神の栄光は確かに目に見えたのですが、時間は止まらず、未来に向かって進まなければならないのです。山を下りながら、イエス様は弟子たちに言います。「人の子が死者の中から復活するまでは、今見たことを誰にも話してはならない」この世の光、神の子イエス・キリストには計画があったのです。その計画はペトロの願いとは相反する、人の考えを超えた計画です。今日の変容主日を最後にして神の栄光が現れることを記念する顕現主日は終わります。来週からは四旬節が始まります。イエス様はこの後、栄光の光を隠して、受難の十字架に向かって進みます。そして、人々から苦しみと恥を受け、十字架の上で死にます。それはペトロの願い、神の国が力にあふれて現れるのを待ち望んでいる私たちの期待とはあまりにも違うものです。しかし、受難の時は必要だったのです。イエス様は神の光が一部の場所、一部の人々に示されるだけではなく、闇のどん底まで光が届くように、自ら呪いの底、絶望の底である十字架に進みました。それはペトロ、ヤコブ、ヨハネ3人だけではなく、闇の世界に住むすべての人に光を届けるためでした。
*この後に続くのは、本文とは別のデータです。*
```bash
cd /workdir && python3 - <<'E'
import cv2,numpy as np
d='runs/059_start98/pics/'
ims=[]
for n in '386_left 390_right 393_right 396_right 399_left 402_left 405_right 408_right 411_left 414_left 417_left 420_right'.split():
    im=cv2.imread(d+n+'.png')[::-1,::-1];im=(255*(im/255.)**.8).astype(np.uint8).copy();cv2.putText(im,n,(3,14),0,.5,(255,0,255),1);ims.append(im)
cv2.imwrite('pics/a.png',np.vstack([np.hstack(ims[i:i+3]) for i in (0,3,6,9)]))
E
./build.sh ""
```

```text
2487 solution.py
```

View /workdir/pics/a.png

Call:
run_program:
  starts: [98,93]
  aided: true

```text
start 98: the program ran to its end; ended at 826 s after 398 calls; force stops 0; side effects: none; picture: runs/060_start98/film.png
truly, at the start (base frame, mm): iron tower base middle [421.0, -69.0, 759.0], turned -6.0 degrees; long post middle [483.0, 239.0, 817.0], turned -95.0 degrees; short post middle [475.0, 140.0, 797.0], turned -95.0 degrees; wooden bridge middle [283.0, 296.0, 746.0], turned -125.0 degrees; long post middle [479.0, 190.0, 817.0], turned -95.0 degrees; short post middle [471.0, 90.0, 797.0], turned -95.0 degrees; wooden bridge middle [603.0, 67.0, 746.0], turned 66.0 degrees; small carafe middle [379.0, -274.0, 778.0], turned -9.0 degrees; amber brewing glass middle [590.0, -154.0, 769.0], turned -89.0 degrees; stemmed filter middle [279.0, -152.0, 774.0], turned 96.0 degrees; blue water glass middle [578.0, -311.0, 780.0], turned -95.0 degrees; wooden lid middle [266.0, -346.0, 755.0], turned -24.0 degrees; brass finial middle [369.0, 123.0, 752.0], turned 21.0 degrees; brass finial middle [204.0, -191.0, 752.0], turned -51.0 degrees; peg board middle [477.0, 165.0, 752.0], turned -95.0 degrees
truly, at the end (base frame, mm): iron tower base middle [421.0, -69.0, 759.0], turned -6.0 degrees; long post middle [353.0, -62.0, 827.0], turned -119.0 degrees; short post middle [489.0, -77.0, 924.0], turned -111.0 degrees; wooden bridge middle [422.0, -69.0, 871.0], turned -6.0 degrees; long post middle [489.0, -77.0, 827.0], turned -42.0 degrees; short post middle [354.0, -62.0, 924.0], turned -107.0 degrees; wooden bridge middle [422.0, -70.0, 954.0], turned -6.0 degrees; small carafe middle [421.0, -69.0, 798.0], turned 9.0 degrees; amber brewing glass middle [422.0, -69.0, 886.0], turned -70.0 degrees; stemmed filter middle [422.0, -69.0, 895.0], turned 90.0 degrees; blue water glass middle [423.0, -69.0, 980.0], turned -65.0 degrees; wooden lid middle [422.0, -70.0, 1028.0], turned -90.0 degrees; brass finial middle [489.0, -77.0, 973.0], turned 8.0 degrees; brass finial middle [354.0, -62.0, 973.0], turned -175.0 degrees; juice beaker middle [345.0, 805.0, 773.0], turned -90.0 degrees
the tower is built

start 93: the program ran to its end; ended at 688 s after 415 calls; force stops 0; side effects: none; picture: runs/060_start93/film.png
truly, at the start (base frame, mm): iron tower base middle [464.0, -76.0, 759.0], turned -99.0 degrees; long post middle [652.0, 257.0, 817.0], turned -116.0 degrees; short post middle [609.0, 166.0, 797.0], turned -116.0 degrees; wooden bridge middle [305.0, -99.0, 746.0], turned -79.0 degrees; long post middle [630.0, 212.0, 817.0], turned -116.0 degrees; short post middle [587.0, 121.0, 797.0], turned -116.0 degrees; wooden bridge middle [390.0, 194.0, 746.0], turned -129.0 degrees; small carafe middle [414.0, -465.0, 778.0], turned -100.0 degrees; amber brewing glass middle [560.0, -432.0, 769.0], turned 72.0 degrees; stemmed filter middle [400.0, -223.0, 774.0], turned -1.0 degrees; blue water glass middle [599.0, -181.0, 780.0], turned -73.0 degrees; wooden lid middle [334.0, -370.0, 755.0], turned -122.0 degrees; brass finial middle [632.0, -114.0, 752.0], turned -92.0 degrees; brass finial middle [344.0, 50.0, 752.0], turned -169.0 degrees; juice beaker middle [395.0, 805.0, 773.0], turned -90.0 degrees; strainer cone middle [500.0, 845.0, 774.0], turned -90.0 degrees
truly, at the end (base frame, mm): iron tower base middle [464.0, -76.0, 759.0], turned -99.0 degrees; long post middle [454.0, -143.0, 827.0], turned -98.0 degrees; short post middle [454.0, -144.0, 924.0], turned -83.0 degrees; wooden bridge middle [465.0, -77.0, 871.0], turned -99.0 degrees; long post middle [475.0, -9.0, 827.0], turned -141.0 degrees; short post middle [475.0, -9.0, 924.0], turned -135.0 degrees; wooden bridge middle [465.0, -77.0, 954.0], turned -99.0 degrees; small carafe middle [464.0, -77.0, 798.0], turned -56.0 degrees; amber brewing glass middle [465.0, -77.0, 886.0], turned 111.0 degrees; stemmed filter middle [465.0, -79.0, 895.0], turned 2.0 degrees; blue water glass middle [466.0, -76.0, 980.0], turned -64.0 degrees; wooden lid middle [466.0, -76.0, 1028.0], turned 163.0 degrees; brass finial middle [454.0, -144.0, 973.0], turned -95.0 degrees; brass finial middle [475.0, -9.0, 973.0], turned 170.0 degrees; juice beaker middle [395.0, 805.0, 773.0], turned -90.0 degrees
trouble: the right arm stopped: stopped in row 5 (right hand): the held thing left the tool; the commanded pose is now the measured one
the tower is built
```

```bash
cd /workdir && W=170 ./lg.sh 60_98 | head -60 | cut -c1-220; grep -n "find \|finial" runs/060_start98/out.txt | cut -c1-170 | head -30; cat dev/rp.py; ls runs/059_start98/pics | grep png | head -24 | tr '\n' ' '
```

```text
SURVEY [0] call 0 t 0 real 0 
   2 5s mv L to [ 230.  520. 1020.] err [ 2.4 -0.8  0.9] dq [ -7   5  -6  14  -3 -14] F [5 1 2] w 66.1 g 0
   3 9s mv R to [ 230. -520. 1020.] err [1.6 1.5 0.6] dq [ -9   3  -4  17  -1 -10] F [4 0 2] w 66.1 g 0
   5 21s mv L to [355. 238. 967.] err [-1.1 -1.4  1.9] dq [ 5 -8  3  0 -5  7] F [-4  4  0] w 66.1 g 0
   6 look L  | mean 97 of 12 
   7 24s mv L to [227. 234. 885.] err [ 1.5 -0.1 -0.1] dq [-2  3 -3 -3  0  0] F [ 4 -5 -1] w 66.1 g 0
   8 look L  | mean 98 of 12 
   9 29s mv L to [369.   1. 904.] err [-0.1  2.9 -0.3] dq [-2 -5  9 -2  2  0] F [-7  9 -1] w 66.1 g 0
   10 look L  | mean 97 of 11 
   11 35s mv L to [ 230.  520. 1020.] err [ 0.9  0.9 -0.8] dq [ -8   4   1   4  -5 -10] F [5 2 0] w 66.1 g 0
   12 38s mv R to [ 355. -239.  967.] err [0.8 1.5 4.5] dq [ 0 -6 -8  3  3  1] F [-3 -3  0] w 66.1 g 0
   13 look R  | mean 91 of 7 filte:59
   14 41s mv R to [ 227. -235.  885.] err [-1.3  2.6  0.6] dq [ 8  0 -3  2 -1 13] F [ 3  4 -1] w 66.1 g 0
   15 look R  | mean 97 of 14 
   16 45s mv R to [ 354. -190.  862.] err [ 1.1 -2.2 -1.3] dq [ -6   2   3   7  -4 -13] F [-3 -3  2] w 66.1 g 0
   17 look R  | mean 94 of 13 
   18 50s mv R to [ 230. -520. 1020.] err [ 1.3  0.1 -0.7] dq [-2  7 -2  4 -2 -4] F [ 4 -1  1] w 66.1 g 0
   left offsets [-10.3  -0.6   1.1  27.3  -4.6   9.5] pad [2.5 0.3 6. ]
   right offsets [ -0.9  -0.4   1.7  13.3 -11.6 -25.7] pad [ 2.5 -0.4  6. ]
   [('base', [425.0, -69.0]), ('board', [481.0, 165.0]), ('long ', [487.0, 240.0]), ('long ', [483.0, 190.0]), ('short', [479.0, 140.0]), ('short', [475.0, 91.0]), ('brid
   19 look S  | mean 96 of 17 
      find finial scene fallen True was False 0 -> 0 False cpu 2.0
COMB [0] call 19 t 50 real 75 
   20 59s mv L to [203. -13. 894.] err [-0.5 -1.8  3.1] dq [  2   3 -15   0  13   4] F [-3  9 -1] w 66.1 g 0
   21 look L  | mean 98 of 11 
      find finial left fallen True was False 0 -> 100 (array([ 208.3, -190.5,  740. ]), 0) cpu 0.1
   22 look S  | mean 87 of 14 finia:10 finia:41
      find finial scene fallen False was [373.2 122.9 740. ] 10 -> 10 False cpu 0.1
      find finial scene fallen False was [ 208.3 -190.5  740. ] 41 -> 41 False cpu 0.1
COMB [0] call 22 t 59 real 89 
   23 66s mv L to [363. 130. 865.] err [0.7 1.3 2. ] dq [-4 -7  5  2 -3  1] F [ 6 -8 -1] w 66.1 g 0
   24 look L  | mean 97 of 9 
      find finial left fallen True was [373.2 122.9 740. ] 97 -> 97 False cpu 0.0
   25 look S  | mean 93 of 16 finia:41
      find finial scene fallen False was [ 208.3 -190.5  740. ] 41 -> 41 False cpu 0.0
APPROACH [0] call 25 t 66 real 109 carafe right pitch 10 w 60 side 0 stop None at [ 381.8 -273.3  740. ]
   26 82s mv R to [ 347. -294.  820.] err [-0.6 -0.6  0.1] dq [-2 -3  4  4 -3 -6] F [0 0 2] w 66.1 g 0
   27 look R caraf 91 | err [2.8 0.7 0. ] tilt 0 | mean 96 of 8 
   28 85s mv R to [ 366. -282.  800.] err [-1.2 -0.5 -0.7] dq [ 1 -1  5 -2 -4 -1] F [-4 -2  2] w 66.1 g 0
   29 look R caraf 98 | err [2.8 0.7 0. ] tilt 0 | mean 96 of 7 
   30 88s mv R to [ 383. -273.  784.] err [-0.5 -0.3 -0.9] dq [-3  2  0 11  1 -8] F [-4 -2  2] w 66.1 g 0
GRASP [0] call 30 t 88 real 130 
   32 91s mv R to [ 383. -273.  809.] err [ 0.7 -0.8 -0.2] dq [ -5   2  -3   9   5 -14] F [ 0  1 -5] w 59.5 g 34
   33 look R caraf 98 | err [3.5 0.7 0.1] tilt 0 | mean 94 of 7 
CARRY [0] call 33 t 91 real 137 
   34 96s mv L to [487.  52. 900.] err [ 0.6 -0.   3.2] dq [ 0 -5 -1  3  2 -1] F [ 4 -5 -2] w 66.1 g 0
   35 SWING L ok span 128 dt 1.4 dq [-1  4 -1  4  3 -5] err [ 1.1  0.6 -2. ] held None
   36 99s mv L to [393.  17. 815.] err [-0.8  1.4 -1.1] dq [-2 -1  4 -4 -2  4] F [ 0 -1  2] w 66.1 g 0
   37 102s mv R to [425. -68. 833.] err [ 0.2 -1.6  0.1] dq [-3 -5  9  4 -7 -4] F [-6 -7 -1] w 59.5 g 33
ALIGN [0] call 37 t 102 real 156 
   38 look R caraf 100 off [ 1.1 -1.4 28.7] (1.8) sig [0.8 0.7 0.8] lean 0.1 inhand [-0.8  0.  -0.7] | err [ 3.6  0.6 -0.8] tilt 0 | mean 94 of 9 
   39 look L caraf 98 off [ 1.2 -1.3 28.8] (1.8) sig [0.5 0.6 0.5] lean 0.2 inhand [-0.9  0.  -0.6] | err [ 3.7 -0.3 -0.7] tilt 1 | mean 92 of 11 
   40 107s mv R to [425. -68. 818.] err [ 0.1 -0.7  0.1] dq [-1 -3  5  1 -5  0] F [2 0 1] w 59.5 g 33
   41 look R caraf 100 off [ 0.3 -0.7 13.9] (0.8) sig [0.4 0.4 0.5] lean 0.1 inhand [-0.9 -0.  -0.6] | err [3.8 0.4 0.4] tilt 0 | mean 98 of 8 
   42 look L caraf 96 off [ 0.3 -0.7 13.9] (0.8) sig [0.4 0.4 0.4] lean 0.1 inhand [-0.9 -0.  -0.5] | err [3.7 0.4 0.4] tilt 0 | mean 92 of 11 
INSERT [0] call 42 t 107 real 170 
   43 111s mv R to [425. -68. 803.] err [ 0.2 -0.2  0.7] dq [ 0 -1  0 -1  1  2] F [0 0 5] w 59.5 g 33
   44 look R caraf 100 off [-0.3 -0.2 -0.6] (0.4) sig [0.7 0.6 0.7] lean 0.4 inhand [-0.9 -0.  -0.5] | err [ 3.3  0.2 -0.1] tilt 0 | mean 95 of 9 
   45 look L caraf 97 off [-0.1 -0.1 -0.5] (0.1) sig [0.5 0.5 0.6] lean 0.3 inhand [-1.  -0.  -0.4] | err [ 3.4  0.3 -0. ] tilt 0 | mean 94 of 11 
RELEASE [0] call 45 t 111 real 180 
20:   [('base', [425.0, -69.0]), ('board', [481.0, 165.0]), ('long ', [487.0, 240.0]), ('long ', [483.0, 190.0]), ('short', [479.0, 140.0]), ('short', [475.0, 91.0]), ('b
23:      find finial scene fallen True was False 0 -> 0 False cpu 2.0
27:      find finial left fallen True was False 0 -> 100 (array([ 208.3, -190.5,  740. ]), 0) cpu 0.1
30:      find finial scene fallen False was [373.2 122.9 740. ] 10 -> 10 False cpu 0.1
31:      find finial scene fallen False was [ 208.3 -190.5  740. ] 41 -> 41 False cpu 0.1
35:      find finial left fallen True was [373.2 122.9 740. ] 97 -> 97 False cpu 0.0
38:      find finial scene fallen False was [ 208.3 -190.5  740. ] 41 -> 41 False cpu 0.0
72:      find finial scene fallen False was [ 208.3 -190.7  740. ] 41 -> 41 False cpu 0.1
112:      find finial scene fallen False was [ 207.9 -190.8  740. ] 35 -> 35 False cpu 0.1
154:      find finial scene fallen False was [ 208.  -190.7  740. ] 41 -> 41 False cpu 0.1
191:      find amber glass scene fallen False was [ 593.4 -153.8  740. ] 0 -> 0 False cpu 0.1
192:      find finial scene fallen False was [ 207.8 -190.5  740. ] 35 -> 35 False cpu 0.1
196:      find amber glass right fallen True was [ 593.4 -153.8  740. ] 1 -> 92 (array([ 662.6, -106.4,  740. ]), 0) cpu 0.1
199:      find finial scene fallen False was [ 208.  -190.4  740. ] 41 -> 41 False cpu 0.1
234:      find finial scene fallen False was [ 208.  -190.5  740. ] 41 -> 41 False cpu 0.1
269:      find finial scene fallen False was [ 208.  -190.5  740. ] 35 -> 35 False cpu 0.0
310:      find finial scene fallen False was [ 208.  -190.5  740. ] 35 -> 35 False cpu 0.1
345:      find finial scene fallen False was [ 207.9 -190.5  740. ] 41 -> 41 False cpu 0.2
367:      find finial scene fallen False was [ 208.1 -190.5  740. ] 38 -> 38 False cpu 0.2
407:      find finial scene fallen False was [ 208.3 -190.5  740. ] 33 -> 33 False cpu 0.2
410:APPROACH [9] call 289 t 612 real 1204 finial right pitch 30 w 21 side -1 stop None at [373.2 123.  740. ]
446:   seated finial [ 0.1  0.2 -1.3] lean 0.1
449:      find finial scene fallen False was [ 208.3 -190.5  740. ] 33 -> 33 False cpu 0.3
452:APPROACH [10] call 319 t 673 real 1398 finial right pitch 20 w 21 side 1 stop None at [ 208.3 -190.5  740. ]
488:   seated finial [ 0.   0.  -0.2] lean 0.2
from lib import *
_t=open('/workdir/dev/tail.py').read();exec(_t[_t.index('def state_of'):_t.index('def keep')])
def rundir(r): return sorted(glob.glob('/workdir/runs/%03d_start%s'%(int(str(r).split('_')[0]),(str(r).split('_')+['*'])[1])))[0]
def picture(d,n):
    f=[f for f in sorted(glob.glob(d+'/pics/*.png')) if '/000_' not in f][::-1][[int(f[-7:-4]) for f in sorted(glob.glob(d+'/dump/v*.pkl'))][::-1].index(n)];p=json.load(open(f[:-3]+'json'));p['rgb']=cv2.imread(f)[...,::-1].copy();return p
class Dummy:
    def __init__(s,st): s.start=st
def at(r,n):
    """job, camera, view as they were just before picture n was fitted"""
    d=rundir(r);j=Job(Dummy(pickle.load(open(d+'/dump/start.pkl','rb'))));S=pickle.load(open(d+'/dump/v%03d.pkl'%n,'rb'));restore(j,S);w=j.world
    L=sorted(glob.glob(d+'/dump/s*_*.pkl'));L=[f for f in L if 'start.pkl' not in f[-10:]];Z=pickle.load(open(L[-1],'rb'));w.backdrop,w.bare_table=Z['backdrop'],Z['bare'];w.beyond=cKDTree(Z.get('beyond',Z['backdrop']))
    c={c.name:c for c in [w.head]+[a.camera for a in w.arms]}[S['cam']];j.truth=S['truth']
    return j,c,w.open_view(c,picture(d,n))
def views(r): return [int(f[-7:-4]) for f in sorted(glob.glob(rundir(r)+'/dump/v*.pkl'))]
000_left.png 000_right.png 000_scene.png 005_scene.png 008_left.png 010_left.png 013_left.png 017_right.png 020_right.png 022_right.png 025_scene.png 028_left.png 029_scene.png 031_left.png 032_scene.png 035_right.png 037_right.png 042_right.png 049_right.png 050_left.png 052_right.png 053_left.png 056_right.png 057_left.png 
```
光が曲がることなく、いつもまっすぐに進むように、イエス様も何の迷いもなく、避けることもなく、十字架に向かってまっすぐに進んだのです。
神は光をとおして、混沌に満ちた世界を照らし地上に秩序を与え、虚無に向かう世界に希望を与えます。しかし、ヨハネによる福音書に「暗闇は光を理解しなかった」と書いてあるとおりに、闇の中に住んでいる私たちは光を理解しないときがあります。3人の弟子もそうでした。彼らは高い山で栄光に輝くイエス様の姿を見て、神の声を聞いても、後でイエス様を裏切ってしまいます。それは私たちの姿でもあります。私たちもそれぞれの人生の中で、イエス様が与えた道から背き、闇の世界に進むのです。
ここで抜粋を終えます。